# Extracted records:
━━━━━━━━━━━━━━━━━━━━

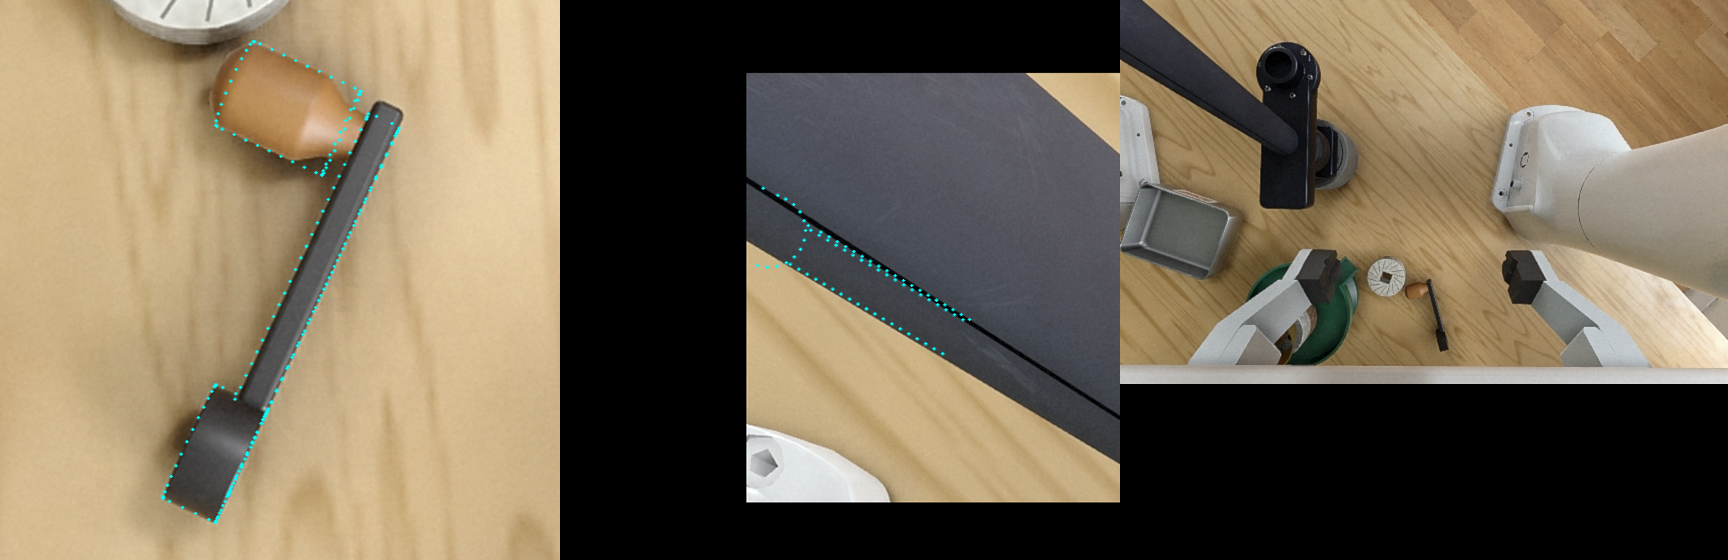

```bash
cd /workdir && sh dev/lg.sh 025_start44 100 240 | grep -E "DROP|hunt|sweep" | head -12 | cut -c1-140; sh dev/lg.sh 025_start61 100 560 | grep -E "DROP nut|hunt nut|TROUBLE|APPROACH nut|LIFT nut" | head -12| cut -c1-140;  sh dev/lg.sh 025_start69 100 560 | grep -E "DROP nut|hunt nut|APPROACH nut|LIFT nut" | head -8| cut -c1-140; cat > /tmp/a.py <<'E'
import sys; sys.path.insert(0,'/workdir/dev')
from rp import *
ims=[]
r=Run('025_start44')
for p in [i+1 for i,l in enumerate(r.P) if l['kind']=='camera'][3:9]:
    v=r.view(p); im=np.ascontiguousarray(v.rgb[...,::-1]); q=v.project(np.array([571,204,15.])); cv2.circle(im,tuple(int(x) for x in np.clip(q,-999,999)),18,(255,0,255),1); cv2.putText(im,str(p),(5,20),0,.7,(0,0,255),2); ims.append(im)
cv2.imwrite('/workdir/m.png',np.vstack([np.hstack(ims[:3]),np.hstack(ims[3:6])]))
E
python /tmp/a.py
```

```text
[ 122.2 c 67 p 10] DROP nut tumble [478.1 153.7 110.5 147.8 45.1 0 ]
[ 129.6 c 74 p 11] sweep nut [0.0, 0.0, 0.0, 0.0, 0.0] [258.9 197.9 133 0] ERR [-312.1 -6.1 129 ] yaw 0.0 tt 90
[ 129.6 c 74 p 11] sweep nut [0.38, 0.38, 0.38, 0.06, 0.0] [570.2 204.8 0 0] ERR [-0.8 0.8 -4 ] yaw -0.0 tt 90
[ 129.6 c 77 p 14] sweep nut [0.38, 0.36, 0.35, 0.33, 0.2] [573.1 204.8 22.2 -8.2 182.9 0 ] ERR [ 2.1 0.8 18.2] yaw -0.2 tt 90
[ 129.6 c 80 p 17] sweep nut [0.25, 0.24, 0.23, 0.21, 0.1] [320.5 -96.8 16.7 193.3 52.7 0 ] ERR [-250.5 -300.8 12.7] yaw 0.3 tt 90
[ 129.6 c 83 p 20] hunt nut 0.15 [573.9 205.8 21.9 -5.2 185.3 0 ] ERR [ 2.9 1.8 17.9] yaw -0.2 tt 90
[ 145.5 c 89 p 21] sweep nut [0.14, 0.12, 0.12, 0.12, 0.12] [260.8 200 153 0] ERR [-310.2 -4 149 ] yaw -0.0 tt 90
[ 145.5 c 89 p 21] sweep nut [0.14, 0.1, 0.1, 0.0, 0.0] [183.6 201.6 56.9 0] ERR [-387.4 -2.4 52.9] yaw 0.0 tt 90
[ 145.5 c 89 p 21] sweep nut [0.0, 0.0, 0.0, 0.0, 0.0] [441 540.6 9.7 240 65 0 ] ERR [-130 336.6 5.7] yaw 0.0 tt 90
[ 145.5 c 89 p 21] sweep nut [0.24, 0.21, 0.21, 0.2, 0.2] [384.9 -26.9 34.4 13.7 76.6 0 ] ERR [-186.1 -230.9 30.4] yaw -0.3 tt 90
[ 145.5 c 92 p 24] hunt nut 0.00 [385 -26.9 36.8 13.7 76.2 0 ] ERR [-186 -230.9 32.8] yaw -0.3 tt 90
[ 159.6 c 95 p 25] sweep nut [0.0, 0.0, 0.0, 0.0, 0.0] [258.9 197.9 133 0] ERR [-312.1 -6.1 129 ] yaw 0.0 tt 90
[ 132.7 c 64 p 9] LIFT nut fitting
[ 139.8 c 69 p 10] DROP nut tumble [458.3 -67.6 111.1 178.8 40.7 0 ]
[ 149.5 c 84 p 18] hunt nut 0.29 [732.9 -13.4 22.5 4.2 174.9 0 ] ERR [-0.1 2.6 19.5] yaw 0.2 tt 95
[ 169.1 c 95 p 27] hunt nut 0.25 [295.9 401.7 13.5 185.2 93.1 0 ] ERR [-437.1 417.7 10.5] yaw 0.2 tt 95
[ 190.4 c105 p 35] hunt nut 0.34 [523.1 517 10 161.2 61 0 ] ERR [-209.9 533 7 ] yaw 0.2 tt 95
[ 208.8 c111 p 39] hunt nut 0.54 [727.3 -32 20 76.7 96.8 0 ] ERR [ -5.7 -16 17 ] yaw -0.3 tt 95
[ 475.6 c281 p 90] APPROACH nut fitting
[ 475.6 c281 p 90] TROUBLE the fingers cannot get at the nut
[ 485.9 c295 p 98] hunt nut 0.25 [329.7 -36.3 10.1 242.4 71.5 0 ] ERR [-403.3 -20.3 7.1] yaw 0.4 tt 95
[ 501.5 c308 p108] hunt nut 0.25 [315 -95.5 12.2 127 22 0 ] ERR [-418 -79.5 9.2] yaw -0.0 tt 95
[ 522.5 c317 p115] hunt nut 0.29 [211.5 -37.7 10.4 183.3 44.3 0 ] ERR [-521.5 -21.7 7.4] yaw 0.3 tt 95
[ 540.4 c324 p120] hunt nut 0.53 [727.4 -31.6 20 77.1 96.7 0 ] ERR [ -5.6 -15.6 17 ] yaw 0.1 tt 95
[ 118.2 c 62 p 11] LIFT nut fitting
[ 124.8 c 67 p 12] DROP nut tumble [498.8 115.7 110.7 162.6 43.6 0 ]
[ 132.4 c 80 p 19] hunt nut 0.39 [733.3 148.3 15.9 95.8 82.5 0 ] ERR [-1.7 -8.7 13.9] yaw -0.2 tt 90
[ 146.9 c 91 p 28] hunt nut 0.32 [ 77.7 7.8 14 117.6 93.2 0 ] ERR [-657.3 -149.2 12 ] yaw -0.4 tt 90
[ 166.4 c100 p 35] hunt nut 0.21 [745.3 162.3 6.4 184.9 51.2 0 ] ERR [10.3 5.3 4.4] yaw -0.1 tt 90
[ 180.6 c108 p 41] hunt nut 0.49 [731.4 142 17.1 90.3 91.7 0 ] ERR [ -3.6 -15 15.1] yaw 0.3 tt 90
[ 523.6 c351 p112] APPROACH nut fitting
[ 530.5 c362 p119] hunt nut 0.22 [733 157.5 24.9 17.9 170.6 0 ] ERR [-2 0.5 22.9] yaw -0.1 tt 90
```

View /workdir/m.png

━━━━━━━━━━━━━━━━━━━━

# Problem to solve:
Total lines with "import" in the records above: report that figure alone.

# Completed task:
2